So you want to graph #f(x)=-7(x-2)^2-9# using only the "important values." The first value we can find is the #vertex# of the graph, or the location where the instantaneous slope is 0. Essentially the highest or lowest point of the graph. Thankfully, your function is vertex form. This means it's represented in the form
#f(x)=a(x-h)^2+k#
Where the vertex is at #(h,k)#. So we can get the first point right off the bat. Your vertex is at #(2,-9)#. Keep note of how I wrote that function. By default, it's #(x-h)#, meaning the sign between them is the opposite sign of the #x# value in the vertex (i.e. Your function says #(x-2)#, which means the #x# value will be 2).

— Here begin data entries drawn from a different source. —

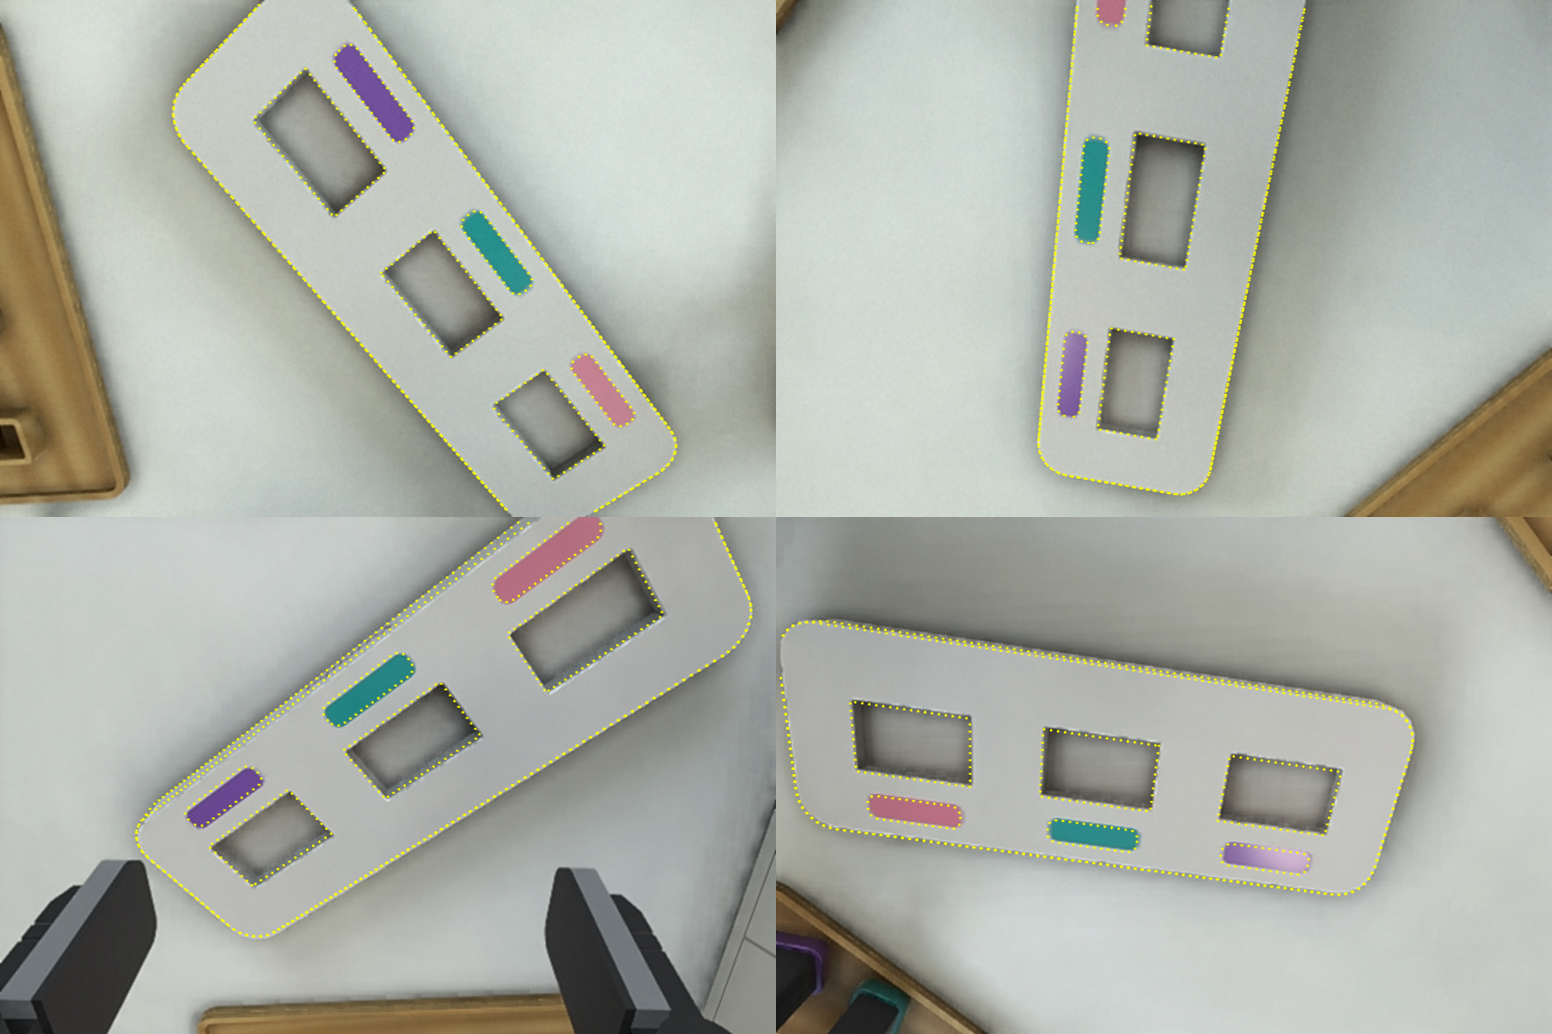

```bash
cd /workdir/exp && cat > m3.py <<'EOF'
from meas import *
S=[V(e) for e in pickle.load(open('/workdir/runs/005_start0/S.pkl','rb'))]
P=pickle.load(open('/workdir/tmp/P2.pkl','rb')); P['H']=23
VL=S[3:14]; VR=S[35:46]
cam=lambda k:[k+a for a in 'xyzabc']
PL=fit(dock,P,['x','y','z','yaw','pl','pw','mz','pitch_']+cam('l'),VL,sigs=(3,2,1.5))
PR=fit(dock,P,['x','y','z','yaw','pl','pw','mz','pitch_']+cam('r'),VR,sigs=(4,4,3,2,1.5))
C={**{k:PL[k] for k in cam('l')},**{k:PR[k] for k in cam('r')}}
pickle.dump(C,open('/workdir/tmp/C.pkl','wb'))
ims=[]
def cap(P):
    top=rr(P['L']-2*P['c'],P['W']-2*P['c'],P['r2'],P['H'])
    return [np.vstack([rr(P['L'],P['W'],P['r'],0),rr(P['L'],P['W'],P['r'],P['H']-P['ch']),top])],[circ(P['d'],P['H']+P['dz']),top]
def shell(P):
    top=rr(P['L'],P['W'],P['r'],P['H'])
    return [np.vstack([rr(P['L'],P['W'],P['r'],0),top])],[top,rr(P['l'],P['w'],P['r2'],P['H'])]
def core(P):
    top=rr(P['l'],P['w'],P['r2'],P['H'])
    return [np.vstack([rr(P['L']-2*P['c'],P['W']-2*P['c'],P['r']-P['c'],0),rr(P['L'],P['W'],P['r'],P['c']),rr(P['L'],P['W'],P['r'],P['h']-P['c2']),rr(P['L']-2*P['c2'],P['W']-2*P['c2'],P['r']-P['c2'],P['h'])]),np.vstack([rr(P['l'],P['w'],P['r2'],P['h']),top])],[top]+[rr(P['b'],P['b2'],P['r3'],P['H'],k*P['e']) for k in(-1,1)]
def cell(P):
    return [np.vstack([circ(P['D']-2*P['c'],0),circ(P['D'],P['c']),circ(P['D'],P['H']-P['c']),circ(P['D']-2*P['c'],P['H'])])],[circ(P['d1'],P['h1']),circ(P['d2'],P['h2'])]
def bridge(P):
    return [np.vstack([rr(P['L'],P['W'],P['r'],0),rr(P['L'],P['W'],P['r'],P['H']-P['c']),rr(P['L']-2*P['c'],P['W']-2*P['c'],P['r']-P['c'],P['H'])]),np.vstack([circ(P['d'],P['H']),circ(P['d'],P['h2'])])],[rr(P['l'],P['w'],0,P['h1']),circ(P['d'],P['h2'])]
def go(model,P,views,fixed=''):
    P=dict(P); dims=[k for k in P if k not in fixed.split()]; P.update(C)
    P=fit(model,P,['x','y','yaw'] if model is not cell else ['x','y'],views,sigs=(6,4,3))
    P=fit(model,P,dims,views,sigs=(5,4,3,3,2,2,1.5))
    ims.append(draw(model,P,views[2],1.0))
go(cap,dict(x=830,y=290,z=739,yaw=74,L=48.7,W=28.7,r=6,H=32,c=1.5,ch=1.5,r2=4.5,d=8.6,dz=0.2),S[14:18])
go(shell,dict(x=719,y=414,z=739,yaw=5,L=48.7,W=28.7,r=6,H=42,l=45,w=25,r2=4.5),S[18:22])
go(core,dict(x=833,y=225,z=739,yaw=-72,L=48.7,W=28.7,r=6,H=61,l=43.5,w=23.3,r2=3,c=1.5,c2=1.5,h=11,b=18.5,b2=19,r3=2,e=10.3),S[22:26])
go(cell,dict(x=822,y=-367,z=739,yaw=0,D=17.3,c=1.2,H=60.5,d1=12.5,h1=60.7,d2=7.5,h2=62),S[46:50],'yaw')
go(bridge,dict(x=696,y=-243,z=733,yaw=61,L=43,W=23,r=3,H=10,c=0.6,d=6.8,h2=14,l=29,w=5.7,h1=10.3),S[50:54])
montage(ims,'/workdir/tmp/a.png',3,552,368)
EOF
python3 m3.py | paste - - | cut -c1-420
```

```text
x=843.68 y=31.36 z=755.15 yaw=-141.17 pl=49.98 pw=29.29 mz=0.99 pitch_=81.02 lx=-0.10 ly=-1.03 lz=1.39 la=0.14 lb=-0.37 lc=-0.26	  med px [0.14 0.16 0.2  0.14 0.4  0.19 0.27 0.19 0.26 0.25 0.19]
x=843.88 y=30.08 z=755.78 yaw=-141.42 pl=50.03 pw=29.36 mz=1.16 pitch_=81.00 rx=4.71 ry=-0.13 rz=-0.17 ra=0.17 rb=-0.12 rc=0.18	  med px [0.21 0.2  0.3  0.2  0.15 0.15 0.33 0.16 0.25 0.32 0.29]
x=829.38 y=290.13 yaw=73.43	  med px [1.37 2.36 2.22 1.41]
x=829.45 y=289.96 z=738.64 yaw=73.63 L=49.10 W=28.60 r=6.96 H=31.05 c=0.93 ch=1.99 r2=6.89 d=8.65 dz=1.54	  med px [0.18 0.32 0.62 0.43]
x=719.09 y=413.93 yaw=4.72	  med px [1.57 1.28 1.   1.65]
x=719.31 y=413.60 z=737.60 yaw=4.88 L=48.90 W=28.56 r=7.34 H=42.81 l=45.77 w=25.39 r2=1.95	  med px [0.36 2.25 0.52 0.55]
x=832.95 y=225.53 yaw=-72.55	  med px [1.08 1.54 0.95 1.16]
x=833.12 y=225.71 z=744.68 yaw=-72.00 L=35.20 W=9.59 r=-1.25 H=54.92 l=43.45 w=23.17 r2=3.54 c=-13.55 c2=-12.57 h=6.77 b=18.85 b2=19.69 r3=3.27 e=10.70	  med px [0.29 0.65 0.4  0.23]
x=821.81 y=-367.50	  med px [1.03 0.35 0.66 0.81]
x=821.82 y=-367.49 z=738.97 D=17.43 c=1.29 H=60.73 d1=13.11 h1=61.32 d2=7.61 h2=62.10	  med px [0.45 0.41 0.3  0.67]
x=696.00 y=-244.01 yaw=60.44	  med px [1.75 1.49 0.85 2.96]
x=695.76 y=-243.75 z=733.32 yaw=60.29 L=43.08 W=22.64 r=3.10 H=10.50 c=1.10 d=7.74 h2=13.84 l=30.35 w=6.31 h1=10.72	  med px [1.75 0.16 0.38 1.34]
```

Now, we just need two more points. If the function actually had zeroes, I would use those. But we don't have zeroes, as evidenced by the graph above, as well as the fact the graph opens downwards (#a# is negative) and the vertex is below the #x# axis (#k# is negative). Therefore, we need two other values. The next best value to use would be the #y#-intercept. This can be found by plugging in 0 for #x#.
#-7(x-2)^2-9#
#=-7(0-2)^2-9#
#=-7(-2)^2-9#
#=-7(4)-9#
#=-28-9#
#=-37#
While we know the vertex's position is at #(2,-9)# and the #y#-intercept is at #(0,-37)#, we still need one more point. I'm going for the point on the opposite side of the graph compared to the #y#-intercept. Essentially, the #x# distance from the #y#-intercept to the vertex is 2. Therefore, adding two to the #x# of the vertex will give us the position of our other point at (4,-37). Finally, we can connect these lines to give us the final graph.
graph{-7(x-2)^2-9 [-3, 5, -75, 1]}
Though generally, we want to have the greatest number of important values we can: The roots (zeros), the vertex, and the #y#-intercept.